Collectively, the RTGs supply the spacecraft with 470 watts at launch
and will allow operations to continue until at least 2020.
It flyby Planet Jupiter
The closest approach to Jupiter occurred on July 9, 1979. It came within 570,000 km (350,000 mi) of the planet's cloud tops. It discovered a few rings around Jupiter, as well as volcanic activity on the moon Io.
The Great Red Spot
was revealed as a complex storm moving in a counterclockwise direction.
An array of other smaller storms and eddies were found throughout the
banded clouds.
Discovery of active volcanism on Io was easily the greatest
unexpected discovery at Jupiter. It was the first time active volcanoes
had been seen on another body in the Solar System. Together, the
Voyagers observed the eruption of nine volcanoes on Io, and there is
evidence that other eruptions occurred between the two Voyager fly-bys.
The moon Europa displayed a large number of intersecting linear features in the low-resolution photos from Voyager 1.
At first, scientists believed the features might be deep cracks, caused
by crustal rifting or tectonic processes. The closer high-resolution
photos from Voyager 2, however, left scientists puzzled: The
features were so lacking in topographic relief that as one scientist
described them, they "might have been painted on with a felt marker."
Europa is internally active due to tidal heating at a level about
one-tenth that of Io. Europa is thought to have a thin crust (less than
30 km (19 mi) thick) of water ice, possibly floating on a
50-kilometer-deep (30 mile) ocean.
Two new, small satellites, Adrastea and Metis, were found orbiting just outside the ring. A third new satellite, Thebe, was discovered between the orbits of Amalthea and Io.
Flyby of Saturn
The closest approach to Saturn occurred on August 26, 1981.

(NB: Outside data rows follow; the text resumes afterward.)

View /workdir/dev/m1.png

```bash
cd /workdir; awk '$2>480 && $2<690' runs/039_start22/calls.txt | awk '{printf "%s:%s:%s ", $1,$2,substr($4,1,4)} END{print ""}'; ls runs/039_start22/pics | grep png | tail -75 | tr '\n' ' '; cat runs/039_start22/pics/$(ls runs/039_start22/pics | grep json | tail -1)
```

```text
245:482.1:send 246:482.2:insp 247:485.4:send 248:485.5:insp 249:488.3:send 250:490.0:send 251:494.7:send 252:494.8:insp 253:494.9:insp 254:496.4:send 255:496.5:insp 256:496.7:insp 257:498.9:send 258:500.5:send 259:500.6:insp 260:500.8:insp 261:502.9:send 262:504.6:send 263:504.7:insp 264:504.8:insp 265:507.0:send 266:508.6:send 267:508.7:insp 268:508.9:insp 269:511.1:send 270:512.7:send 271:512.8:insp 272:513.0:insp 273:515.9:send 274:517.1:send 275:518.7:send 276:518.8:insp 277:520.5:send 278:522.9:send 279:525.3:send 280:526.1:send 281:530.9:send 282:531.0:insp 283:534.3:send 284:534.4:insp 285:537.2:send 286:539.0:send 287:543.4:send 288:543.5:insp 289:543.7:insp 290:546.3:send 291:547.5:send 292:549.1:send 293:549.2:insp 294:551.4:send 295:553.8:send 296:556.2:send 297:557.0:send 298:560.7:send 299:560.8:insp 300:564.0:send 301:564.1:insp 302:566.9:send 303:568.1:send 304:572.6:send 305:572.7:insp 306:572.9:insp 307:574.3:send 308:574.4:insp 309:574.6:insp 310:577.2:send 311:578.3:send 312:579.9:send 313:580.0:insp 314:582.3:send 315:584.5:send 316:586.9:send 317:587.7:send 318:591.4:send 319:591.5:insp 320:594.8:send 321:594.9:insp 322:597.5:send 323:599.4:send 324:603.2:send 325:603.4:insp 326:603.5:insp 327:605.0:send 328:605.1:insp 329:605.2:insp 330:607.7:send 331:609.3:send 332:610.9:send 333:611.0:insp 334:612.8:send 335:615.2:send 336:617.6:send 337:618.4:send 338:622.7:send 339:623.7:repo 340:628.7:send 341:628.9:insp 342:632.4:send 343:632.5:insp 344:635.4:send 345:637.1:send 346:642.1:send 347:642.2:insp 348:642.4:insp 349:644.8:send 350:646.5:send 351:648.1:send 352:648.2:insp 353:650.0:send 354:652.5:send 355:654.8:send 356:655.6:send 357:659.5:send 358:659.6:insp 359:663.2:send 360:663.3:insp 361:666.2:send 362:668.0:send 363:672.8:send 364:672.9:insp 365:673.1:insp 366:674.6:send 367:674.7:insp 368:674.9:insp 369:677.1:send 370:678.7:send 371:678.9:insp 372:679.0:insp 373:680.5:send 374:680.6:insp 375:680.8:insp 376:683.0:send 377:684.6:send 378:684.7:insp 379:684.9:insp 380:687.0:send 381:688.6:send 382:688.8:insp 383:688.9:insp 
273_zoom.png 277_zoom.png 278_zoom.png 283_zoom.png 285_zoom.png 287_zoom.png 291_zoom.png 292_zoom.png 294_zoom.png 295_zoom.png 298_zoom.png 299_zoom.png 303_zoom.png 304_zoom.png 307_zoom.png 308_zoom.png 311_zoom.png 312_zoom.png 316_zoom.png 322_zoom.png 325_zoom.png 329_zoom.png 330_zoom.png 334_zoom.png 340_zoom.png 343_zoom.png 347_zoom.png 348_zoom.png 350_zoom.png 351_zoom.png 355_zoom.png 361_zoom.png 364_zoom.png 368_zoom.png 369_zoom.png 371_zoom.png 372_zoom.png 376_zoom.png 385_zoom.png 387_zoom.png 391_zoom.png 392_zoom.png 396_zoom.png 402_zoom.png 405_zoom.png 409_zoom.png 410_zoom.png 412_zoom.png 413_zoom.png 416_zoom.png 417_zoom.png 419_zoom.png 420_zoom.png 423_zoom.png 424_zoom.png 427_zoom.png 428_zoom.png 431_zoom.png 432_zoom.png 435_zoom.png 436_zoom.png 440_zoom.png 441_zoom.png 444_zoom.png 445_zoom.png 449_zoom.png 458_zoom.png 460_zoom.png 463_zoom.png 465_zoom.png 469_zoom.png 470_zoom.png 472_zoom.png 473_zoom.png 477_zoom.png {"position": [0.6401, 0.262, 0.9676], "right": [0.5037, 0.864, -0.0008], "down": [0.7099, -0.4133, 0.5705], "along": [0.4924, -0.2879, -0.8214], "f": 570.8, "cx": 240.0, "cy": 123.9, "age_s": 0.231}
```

While passing behind Saturn (as viewed from Earth), Voyager 2 probed Saturn's upper atmosphere with its radio link to gather information on atmospheric temperature and density profiles. Voyager 2 found that at the uppermost pressure levels (seven kilopascals of pressure), Saturn's temperature was 70 kelvins
(−203 °C), while at the deepest levels measured (120 kilopascals) the
temperature increased to 143 K (−130 °C). The north pole was found to be
10 kelvins cooler, although this may be seasonal
After the fly-by of Saturn, the camera platform of Voyager 2
locked up briefly, putting plans to officially extend the mission to
Uranus and Neptune in jeopardy. Fortunately, the mission's engineers
were able to fix the problem (caused by an overuse that temporarily
depleted its lubricant), and the Voyager 2 probe was given the go-ahead to explore the Uranian system.It because of this the camera platform screw up most new space probe they done away from and place the camera on the body of the space probe it self in one location and away from any other thing it could get in the way! and the whole space probe turns, this would be used on new Horizon space probe when it get to Pluto. This would be the first and last time a space probe would flyby Pluto ! Would you take a chance on a platform that might fuck up? Plus there are back up to the PC that would control the probe.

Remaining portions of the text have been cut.